Republican Presidential candidate Mitt Romney (R-MA) leaves Western MIchigan University after speaking there, in Kalamazoo, Michigan on Friday, February 24, 2012.
During the great depression, greedy promoters staged sadistic endurance contests: cross-country footraces, flagpole sitting, weeks-long walkathons. The worst of these were the dance marathons, in which contestants suffered privation, humiliation and sometimes permanent damage in the faint hope of winning a paltry prize. An enlightened nation finally turned against these appalling spectacles.
But now with the return of economic hard times, something disturbingly similar has cropped up in states around the country. They call it the Republican presidential campaign.
After more than 20 televised debates and two months of voting, the four remaining candidates are staggering glassy-eyed toward Super Tuesday, March 6. Voters in 10 states, from Virginia to Alaska, will cast ballots, and even then--at the risk of spoiling the suspense--the ordeal is bound to drag on. Given the proud tenacity of the various dark-horse candidates, the bottomless wallets of their super-PAC benefactors, and the GOP's arcane rules for awarding delegates this year, the music may drone maniacally until June or even later. Meanwhile, the contestants look more worn with each passing day.
"We didn't win by a lot, but we won by enough--that's all that counts," declared the shuffling front runner Mitt Romney in his victory speech in Michigan, where he survived a mutiny by social conservatives and the mischief of liberals casting crossover votes for Rick Santorum. It was the verbal equivalent of a sigh of relief after he eked out a 3-point win in his native state, where a loss could have been fatal. Who loses in a state where the governor's office is in a building named after your dad?

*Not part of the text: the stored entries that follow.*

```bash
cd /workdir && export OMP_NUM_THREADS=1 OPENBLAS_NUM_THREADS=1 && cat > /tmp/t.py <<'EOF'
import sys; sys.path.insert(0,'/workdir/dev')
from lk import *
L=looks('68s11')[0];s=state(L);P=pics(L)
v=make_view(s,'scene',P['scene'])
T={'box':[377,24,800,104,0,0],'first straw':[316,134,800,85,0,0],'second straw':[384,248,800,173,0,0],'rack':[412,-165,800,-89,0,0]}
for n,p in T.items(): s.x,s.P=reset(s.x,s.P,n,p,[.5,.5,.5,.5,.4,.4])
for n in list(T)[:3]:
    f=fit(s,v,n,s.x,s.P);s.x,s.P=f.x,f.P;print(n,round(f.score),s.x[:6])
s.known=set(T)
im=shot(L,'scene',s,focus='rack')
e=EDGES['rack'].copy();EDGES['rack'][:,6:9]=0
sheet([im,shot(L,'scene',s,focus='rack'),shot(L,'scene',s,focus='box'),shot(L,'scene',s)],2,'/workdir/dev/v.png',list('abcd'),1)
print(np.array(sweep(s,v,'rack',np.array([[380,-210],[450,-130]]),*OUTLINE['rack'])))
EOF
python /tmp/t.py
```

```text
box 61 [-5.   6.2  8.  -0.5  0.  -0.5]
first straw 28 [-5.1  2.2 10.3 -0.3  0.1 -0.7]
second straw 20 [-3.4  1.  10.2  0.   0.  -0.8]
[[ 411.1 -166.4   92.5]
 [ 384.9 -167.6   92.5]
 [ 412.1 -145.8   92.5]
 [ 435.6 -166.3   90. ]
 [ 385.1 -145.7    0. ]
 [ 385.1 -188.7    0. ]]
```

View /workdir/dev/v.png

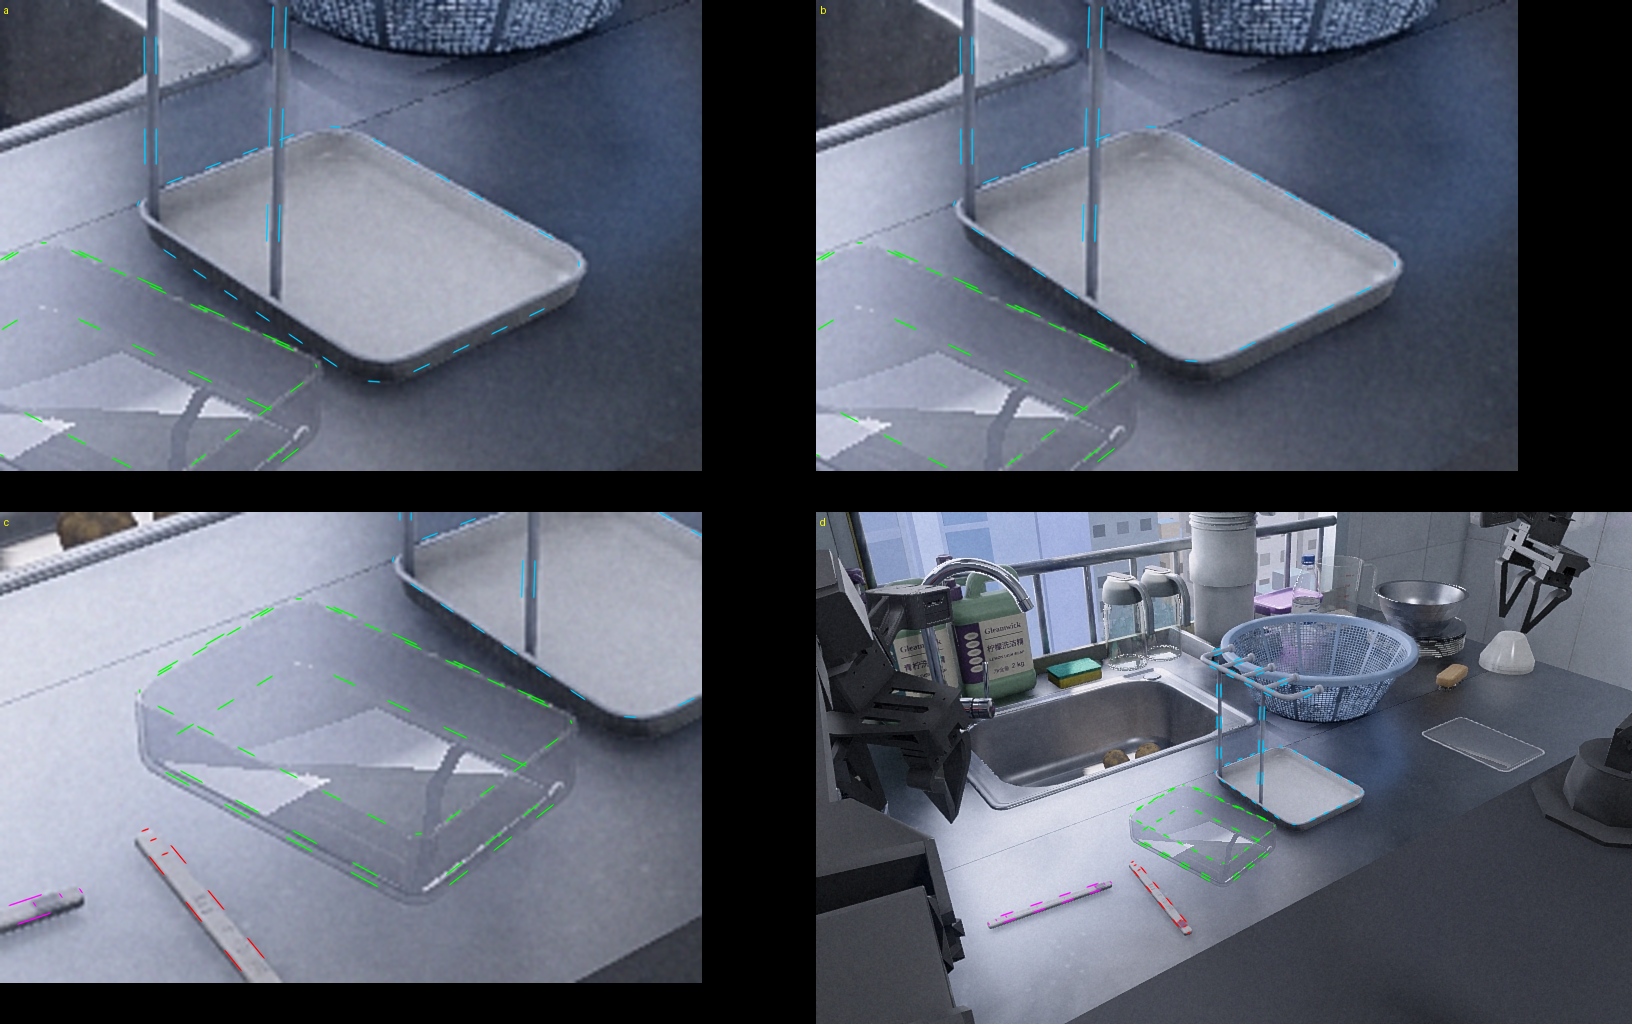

But the race has so far been immune to momentum; survival today only guarantees more punishment tomorrow. While Romney's delegate count slowly inches up, his favorability ratings drift dangerously downward. According to exit polls in Michigan, Romney lost to Santorum among the 40% of voters under 50, the half of voters with no college degree and the one-third of voters who call themselves very conservative. Romney remains very lucky that no candidate has managed to pull the anti-Romney vote together. Headed to Super Tuesday, he lags far behind Santorum in Ohio and Tennessee polls, trails former Speaker of the House Newt Gingrich in Georgia and might well be running behind Representative Ron Paul in the Alaska polls, if there were any.
A scene from They Shoot Horses, Don't They?--the classic dance-marathon movie--seems pertinent. The exhausted contestants stumble near the point of collapse as the M.C. lashes them to keep moving: "Here they are again, folks! These wonderful, wonderful kids! Still struggling! Still hoping! As the clock of fate ticks away, the dance of destiny continues! The marathon goes on and on and on! How long can they last?"